There were other American officials who did not share their colleagues' reservations or spend their energies trying to keep their government from becoming involved in this issue. In October 1942 Paul C. Squire, the American Consul in Geneva, received a signed sworn affidavit from Paul Guggenheim, a professor of international law in Geneva, attesting to the existence of an order by Hitler “demanding the extermination of the Jews.” Squire expressed his faith in the professor's “integrity, reliability and sincerity” and leaned in favor of publicizing Guggenheim's information. Squire lamented the “futile search . . . in order to find somewhere the Good Samaritan” who might help “relieve the tragic situation.”
86

John Winant, the American Ambassador to Britain, also was among those officials who supported publicizing the news.
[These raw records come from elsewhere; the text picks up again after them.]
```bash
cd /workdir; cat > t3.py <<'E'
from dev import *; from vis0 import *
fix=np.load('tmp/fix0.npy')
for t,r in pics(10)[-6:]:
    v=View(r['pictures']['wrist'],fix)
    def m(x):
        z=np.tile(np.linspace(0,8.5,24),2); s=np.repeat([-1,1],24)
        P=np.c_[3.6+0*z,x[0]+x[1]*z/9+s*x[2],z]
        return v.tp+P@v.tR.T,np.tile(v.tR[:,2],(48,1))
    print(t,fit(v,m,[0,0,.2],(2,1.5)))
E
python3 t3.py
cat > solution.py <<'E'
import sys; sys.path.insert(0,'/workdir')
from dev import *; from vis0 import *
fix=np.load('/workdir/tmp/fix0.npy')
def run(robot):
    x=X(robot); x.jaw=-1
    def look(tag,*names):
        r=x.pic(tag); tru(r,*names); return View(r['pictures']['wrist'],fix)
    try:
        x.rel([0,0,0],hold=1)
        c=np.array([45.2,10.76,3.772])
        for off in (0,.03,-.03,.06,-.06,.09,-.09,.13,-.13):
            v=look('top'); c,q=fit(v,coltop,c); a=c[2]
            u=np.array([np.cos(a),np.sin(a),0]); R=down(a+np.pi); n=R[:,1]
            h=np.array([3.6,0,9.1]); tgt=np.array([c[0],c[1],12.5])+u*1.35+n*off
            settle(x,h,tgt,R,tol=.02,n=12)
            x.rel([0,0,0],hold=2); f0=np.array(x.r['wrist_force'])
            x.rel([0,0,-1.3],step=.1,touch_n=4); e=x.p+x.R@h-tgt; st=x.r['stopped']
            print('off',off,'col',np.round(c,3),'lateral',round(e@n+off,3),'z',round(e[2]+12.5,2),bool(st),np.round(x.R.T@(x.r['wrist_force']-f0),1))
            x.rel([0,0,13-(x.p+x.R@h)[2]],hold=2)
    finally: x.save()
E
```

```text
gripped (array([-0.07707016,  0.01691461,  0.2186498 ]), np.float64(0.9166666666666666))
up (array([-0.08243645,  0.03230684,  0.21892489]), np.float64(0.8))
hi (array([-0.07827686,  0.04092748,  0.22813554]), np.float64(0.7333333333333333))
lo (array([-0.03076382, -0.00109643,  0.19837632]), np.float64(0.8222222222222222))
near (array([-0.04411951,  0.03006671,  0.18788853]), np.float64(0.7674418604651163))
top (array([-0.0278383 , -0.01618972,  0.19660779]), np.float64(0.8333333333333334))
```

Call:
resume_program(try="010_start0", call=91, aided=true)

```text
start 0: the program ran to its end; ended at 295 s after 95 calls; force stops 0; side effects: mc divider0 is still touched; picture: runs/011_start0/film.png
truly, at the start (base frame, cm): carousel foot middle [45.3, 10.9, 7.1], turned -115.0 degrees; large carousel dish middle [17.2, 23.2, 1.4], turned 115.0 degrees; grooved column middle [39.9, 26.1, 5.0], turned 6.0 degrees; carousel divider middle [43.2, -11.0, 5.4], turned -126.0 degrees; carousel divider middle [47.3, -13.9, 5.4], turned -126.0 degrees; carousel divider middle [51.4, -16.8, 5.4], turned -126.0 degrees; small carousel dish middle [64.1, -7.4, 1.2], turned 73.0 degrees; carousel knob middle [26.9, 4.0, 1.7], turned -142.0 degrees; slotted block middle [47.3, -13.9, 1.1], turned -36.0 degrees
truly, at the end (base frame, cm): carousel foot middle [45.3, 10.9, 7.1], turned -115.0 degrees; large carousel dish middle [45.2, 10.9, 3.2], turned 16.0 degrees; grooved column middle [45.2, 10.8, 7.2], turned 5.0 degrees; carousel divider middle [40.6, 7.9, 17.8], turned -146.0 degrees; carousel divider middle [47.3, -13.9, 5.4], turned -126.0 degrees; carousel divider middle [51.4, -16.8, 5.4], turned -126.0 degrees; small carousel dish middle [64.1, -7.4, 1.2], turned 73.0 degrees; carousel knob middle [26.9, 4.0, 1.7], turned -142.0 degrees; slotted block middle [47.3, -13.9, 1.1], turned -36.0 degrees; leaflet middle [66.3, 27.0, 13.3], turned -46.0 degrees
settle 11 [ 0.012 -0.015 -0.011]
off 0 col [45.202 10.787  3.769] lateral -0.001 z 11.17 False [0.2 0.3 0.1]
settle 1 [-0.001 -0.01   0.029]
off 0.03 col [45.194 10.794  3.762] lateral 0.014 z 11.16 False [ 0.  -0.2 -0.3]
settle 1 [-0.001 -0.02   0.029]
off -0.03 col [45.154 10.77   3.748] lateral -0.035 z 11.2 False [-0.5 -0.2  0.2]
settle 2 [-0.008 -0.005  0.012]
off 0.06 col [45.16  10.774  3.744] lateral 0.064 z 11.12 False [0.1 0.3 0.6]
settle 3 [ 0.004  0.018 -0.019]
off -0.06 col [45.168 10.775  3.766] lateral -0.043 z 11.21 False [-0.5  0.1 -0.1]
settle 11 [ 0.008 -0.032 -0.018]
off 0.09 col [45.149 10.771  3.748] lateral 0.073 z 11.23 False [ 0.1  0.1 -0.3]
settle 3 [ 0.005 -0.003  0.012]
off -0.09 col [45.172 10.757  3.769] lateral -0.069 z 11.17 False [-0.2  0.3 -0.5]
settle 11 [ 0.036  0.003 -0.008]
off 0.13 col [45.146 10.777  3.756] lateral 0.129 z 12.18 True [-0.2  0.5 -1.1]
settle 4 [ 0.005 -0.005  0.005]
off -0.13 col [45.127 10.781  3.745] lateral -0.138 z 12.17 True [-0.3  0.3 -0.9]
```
On the same day that Reams was urging the Department to distance
itself from Wise and the reports of mass murder, Winant urged Washington to join with the British and Russians “in protesting against German terrorism and to make clear that punishment will be meted out to those responsible for Jewish atrocities.”
87

While most American State Department officials were trying to distance themselves from the news of the Final Solution, the British Foreign Office chose a different
modus operandi
After initially following a policy marked by great reserve and telling the BBC to “soft pedal” the news of atrocities, it decided that it was “particularly important . . . to continue telling the Poles that we know about the suffering of the Jews” and to seize the opportunity to publicize British anger. Among the reasons for this turnabout was combined pressure from Jewish organizations, the Polish government in exile, members of Parliament, and the press. Press attention stimulated other British religious and political leaders to speak out on the matter. Faced with articles and editorials in the
London Times
, the
Manchester Guardian
, and a myriad of other papers; the appeals from commanding personalities such as William Temple, the Archbishop of Canterbury; threats from members of Parliament to publicly confront the government on this matter by asking pointed questions regarding Allied behavior and the possibility that there would be even stronger demands for action, the British began to push the Americans to participate in a joint Allied statement.
88
The British press alone could not have prompted the government to respond, but it clearly was a critical factor in arousing the interest and concern of both the public at large and opinion makers within the ranks of the public.